Desembarcamos todos haciendo gala de una solemnidad cautelosa. Mi madre y Arabella estaban pálidas como un lienzo debido a las náuseas que les había provocado tan prolongada travesía. Mi padre se alisó los pliegues de su abrigo, e inspeccionó los rostros de los lugareños que no cesaban de retratarnos con la boca abierta. De uno de los grupos más próximos al muelle se destacó un hombre con muchos inviernos a las espaldas, cuyo paso tambaleante sugería la impresión de que cojeaba de ambas piernas. Era de porte emaciado, con el rostro lleno de arrugas y una larga cabellera amarillenta como la paja usada en las caballerizas.

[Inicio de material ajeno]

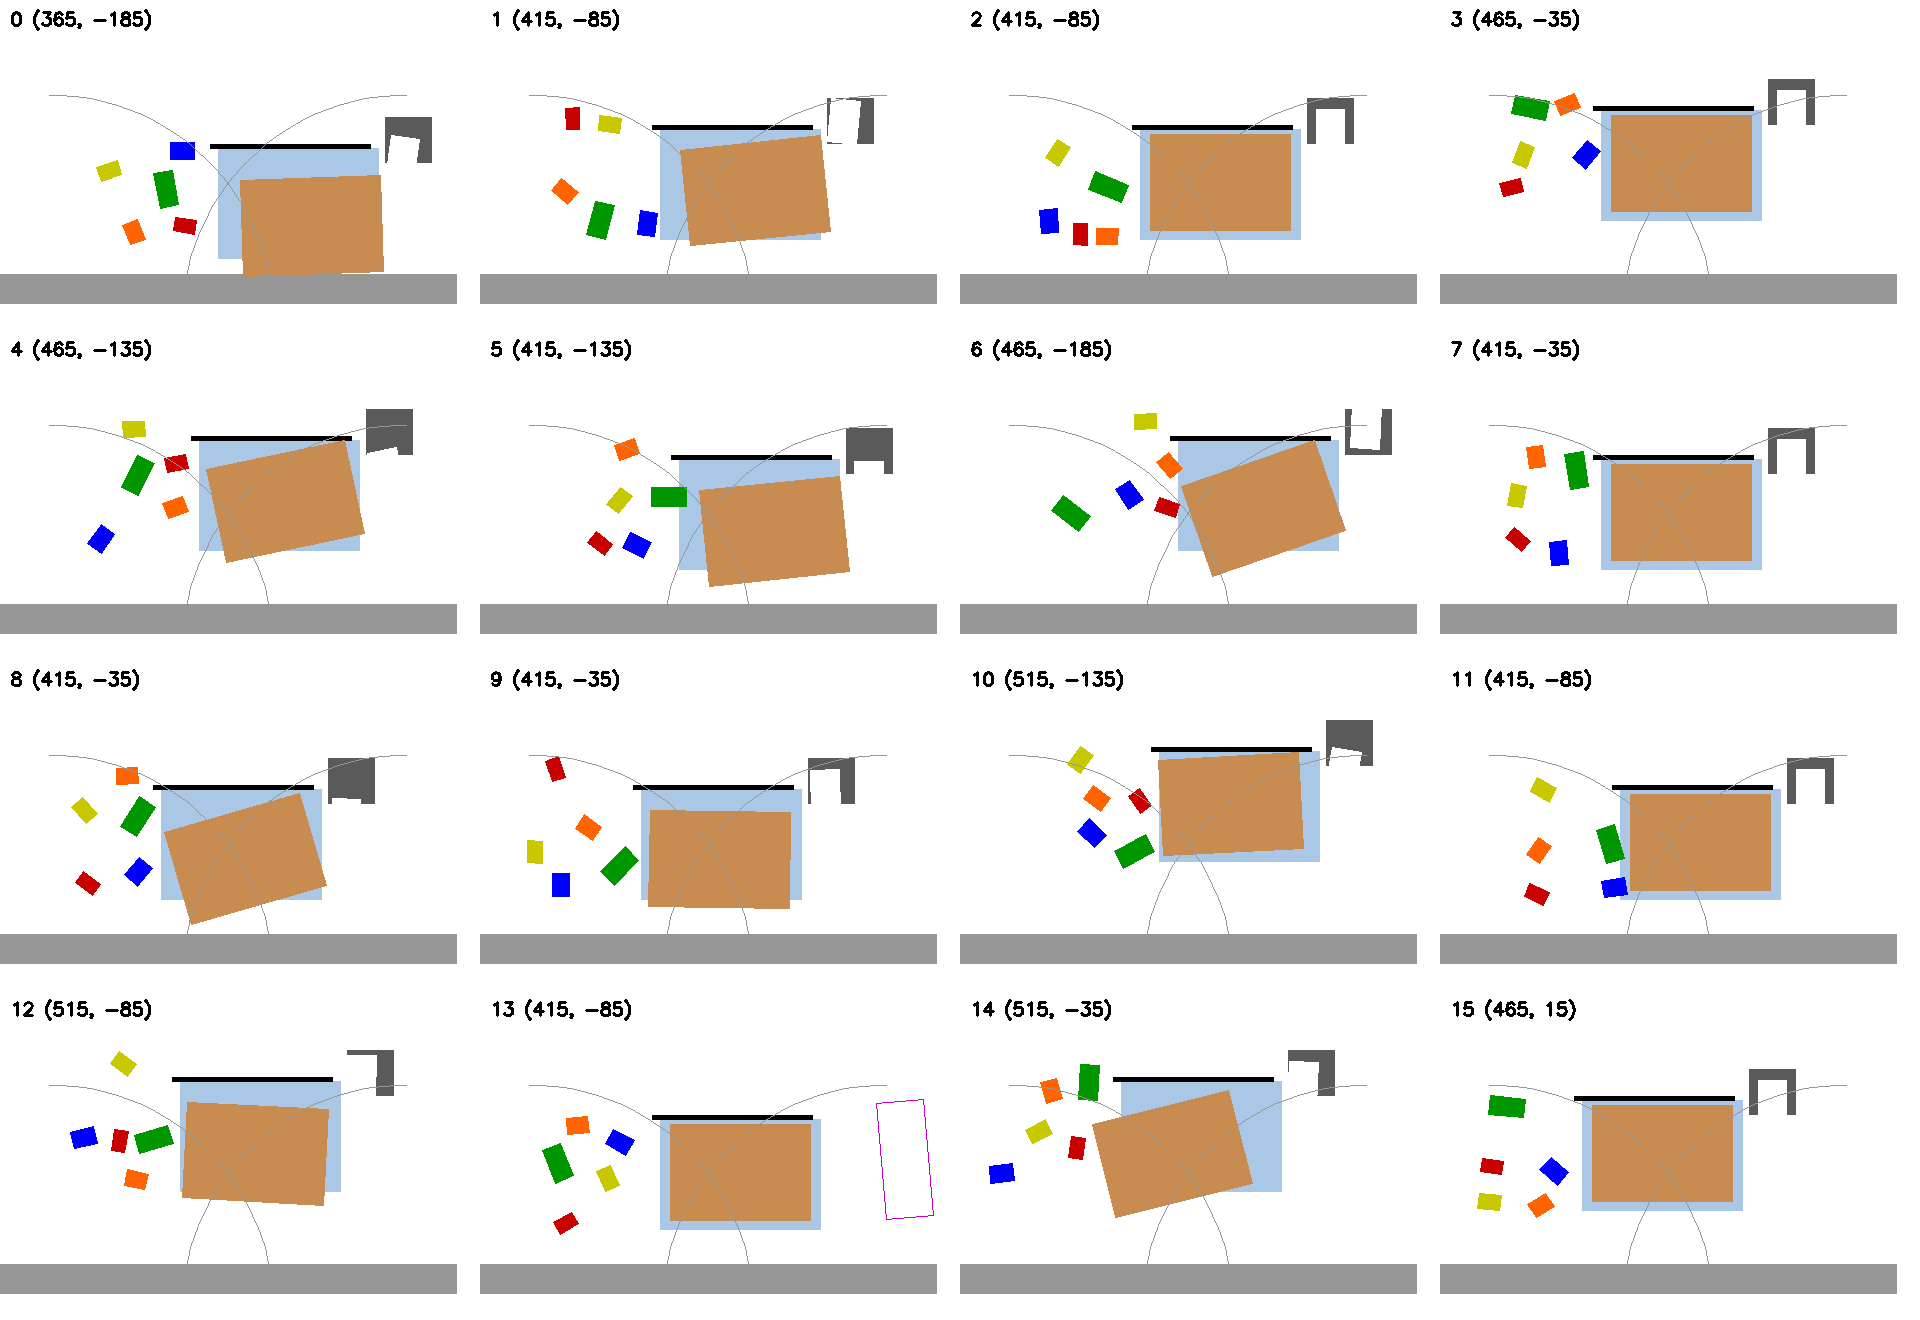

-Usted es sir Michael Braun -le dijo a mi padre con una casi imperceptible nota de servilismo-. Yo soy Silas Beresford, el mayordomo de Dawning House, recordará usted. He mandado traer un carro para disponer el traslado de ustedes y sus efectos personales al... castillo -vaciló al remarcar esta última palabra.
-Muy amable de su parte, Beresford -agradeció mi padre.
-¿Viene con ustedes milady..., perdón, quiero decir Lady Harriet? -indagó el mayordomo, mirándonos con ojos rebosantes de emoción.
-¡Mister Beresford! -exclamó mi madre al borde del llanto-. ¡Cuántos años hace que no nos vemos!
-¿Cómo se encuentra, milady? ¿A qué se debe su aspecto alicaído?
Un silencio tajante dejó suspenso en el aire el interrogante planteado por el buen doméstico. Ninguno de nosotros quería sacar a relucir nada que tuviera que ver con la pesadumbre que oprimía a mi madre, aun cuando la cortesía impusiera una respuesta. Así pareció entenderlo Beresford finalmente. Pese a ir muy mal ataviado con una librea medio devorada por las polillas, lo ceremonioso de sus movimientos hacía honor a su cargo, y, por ende, sus modales estaban investidos de una delicadeza y exquisitez admirables. Una vez que hubo colocado nuestro cuantioso equipaje sobre la caja del endeble carro, nos pidió que nos acomodásemos como buenamente pudiésemos. Así lo hicimos. Mi madre, por ser de condición valetudinaria, se sentó en el pescante al lado de Beresford. Los demás íbamos retrepados encima de la carga, la cual pugnaba por liberarse de la sujeción a que la sometían los listones de los costados del carro.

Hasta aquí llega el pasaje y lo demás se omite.